En ce qui concerne les affiches arrachées, si d’autres groupes étudiants sont derrière cet acte, pour Yves Gingras, il n’y a aucun doute : il doit y avoir sanction. 

Pourtant, aucune plainte n’a été déposée, donc aucune action n’a été prise, ou du moins, pas selon la porte-parole de l’UQAM, Jenny Desrochers. Si l’UQAM ferme les yeux lorsqu’on réduit au silence une opinion, respecte-t-elle son devoir de protéger la liberté d’expression? Est-on en train d’assister à la dépolitisation du discours dans une université historiquement politisée? 

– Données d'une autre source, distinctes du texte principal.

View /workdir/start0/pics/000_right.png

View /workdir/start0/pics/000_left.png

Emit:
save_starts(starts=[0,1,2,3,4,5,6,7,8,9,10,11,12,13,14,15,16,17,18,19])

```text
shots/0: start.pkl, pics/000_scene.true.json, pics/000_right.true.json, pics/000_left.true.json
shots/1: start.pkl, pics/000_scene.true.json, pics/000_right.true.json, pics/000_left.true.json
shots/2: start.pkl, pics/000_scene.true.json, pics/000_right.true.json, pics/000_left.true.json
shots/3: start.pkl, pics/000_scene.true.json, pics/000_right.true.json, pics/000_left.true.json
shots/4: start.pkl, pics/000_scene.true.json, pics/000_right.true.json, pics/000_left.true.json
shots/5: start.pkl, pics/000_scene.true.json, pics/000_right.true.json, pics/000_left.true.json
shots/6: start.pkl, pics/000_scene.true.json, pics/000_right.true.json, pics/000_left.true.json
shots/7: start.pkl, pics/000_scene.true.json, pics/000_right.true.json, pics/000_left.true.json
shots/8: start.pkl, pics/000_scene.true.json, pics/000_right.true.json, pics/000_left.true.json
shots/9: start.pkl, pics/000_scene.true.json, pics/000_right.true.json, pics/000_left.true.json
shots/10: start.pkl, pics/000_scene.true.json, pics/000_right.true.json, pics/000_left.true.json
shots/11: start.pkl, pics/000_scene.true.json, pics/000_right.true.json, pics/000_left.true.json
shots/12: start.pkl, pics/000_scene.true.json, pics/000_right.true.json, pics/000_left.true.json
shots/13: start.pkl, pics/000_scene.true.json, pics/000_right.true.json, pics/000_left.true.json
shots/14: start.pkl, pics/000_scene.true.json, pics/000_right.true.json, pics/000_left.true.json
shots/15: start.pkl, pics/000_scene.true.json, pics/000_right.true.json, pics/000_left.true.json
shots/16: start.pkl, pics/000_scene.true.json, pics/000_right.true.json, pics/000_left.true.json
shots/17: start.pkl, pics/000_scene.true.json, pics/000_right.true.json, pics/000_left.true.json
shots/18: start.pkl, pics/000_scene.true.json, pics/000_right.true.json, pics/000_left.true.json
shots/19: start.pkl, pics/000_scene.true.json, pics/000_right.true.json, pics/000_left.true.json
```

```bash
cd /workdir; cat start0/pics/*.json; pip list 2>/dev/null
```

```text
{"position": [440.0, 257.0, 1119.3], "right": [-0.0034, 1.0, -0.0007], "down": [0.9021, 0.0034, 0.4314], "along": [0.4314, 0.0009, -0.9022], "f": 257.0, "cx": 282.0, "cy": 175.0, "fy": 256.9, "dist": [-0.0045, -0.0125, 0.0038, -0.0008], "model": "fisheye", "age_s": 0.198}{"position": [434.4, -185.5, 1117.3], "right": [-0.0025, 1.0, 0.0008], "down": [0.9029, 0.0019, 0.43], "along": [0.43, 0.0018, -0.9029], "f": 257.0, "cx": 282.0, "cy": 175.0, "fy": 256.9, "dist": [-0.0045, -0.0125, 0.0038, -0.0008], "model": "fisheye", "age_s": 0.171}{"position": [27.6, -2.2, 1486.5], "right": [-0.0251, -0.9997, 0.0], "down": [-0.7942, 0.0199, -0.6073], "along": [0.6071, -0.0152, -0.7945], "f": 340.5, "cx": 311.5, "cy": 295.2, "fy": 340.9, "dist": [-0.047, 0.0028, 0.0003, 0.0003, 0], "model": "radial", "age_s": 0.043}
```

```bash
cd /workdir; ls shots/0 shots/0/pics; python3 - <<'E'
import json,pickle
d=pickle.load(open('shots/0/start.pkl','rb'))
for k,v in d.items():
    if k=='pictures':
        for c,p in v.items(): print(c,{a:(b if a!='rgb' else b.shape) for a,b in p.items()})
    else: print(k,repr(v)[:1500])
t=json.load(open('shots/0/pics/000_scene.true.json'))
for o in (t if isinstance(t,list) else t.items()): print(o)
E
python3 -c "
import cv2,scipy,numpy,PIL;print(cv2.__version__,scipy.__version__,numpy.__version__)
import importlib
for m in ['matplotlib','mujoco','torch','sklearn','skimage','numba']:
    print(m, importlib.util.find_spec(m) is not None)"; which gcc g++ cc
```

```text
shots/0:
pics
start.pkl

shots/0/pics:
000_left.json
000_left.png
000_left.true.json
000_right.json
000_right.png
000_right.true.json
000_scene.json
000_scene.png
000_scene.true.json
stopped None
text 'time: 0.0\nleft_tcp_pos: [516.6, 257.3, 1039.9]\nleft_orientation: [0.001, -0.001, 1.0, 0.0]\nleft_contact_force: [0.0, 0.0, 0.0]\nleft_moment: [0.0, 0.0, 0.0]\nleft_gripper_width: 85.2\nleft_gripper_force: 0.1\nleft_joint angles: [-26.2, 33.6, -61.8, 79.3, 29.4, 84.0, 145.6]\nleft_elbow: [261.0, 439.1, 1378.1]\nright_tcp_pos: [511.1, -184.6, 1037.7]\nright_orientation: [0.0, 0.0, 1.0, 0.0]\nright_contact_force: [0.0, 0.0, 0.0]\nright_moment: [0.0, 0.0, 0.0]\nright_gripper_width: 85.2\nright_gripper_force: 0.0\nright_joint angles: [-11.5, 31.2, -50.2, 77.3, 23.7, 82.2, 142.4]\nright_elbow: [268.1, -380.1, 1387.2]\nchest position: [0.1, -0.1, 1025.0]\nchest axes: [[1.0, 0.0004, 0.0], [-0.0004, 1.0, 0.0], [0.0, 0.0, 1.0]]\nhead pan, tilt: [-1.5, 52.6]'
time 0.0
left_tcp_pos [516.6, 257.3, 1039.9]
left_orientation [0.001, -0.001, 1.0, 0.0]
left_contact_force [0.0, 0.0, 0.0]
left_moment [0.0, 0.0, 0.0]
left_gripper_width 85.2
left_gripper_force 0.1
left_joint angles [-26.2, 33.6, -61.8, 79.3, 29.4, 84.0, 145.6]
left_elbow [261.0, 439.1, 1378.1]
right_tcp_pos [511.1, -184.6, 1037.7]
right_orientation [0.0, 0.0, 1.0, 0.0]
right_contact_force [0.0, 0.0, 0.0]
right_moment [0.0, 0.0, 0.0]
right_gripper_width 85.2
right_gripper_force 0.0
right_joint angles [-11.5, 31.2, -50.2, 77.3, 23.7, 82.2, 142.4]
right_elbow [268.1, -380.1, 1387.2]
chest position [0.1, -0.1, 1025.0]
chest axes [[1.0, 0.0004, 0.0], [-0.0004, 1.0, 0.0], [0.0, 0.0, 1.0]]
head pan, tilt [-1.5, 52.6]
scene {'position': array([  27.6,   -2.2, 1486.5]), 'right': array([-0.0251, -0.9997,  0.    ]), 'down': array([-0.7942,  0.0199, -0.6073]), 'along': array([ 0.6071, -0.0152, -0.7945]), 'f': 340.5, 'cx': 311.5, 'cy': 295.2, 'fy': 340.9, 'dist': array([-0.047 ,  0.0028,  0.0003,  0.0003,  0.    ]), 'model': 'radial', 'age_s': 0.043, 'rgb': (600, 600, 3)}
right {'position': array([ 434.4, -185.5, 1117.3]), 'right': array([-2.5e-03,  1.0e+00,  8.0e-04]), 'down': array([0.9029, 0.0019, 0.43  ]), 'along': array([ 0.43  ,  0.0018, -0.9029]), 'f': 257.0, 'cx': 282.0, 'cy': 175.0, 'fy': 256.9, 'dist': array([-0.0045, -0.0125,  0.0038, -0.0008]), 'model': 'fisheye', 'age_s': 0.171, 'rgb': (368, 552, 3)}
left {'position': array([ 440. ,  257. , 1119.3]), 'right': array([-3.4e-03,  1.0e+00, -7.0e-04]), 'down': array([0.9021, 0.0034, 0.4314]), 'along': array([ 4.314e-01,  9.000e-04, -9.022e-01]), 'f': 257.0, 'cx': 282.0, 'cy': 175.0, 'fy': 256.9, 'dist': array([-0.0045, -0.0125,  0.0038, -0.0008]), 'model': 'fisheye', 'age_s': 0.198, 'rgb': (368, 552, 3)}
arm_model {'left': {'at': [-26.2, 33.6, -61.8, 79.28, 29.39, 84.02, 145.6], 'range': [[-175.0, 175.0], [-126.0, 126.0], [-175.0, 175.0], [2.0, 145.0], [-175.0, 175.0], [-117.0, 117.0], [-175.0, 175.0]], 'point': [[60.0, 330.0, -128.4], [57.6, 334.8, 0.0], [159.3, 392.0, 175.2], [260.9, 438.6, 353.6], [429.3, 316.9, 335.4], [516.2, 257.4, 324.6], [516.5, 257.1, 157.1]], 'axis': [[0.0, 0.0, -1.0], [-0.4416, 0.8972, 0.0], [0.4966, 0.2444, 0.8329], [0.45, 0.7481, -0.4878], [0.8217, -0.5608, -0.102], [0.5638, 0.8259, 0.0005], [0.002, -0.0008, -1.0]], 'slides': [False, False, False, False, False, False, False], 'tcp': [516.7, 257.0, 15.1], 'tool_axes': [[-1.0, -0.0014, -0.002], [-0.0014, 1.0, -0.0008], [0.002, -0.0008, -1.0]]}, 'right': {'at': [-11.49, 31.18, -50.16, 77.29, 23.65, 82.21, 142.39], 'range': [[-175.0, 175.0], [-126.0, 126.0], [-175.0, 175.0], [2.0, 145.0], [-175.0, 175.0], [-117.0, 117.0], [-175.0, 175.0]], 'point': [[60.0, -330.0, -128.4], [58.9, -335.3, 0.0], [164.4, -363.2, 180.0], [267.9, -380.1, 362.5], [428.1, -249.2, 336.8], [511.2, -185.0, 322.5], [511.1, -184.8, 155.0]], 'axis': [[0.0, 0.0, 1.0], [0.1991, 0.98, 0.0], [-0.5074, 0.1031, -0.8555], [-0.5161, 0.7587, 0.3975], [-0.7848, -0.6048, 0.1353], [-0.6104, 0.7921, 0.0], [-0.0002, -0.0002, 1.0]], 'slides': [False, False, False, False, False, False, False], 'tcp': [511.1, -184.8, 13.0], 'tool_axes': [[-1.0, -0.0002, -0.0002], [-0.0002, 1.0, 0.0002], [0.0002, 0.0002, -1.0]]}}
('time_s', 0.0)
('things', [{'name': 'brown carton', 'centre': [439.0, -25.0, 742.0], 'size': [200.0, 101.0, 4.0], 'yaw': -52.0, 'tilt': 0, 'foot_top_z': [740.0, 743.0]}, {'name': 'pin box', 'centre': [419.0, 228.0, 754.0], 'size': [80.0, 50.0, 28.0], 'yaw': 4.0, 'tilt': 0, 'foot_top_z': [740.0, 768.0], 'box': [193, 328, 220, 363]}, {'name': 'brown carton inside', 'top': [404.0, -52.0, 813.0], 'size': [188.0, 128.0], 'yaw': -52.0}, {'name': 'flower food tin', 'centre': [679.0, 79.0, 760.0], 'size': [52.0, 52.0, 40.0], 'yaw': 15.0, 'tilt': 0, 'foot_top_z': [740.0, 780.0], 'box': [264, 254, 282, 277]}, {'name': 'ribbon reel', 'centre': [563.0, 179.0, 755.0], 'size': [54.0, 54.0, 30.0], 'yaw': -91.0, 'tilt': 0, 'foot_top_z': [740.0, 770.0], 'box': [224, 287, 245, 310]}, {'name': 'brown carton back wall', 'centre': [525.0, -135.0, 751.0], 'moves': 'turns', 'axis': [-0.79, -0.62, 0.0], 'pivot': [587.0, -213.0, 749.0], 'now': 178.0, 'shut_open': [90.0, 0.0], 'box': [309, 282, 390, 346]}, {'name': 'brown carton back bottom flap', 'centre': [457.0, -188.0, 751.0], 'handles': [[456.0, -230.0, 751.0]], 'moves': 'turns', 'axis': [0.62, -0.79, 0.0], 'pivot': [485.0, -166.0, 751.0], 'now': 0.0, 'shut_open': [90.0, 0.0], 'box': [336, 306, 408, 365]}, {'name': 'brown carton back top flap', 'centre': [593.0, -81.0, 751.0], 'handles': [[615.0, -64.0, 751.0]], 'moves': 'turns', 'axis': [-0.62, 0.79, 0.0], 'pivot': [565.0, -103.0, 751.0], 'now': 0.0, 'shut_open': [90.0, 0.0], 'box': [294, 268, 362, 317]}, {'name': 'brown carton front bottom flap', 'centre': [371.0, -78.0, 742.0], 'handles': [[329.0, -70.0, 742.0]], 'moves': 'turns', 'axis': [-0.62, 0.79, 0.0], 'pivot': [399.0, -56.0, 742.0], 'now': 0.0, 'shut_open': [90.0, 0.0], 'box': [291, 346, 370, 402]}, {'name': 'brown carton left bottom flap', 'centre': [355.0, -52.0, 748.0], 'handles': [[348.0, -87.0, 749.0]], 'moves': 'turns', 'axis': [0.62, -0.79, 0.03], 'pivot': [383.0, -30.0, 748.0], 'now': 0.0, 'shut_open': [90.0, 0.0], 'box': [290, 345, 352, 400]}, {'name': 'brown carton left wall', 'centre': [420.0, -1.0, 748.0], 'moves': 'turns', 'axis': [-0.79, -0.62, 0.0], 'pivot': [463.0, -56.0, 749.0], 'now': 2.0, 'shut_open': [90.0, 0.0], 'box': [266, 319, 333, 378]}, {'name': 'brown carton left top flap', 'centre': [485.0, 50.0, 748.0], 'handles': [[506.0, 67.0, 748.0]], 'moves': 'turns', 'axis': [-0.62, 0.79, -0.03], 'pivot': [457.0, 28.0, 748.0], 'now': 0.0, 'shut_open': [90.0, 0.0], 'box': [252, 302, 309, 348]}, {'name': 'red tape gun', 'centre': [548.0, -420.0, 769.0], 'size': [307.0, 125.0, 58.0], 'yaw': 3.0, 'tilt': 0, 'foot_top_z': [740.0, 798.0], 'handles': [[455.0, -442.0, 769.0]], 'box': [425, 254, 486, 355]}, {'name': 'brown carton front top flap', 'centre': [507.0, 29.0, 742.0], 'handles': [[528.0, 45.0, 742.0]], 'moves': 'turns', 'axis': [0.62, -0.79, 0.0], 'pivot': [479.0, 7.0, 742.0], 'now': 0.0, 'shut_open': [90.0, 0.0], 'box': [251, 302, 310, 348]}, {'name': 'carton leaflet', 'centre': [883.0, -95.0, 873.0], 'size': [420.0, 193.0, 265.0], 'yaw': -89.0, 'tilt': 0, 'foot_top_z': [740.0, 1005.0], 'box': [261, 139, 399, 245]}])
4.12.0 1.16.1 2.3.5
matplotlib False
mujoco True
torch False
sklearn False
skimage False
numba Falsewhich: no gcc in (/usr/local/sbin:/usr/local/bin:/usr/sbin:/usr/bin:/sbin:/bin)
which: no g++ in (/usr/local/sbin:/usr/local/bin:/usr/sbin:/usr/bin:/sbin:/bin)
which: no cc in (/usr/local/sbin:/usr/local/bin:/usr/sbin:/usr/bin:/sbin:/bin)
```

La liberté universitaire recule dans le monde, même dans des pays à tradition démocratique, comme le Canada, selon un récent rapport de Scholars At Risk. Inquiétant. 

Alors que les universitaires critiques d’Israël se font condamner pour l’utilisation des mots « apartheid » ou encore « génocide », au Canada comme ailleurs dans le monde, il est nécessaire de s’intéresser à la santé démocratique de nos universités. L’UQAM en fait-elle assez pour protéger la liberté universitaire?

Il est capital pour les professeur(e)s d’avoir la liberté d’enseigner comme pour les étudiant(e)s d’avoir la liberté d’apprendre, et cela inclut d’être exposé(e)s à toutes sortes d’opinions. 

La liberté d’expression doit pouvoir s’appliquer même aux gens avec qui nous sommes en désaccord. Sinon, l’opinion devient une contrainte pour l’intégration sociale et non un choix. Et ce n’est pas démocratique.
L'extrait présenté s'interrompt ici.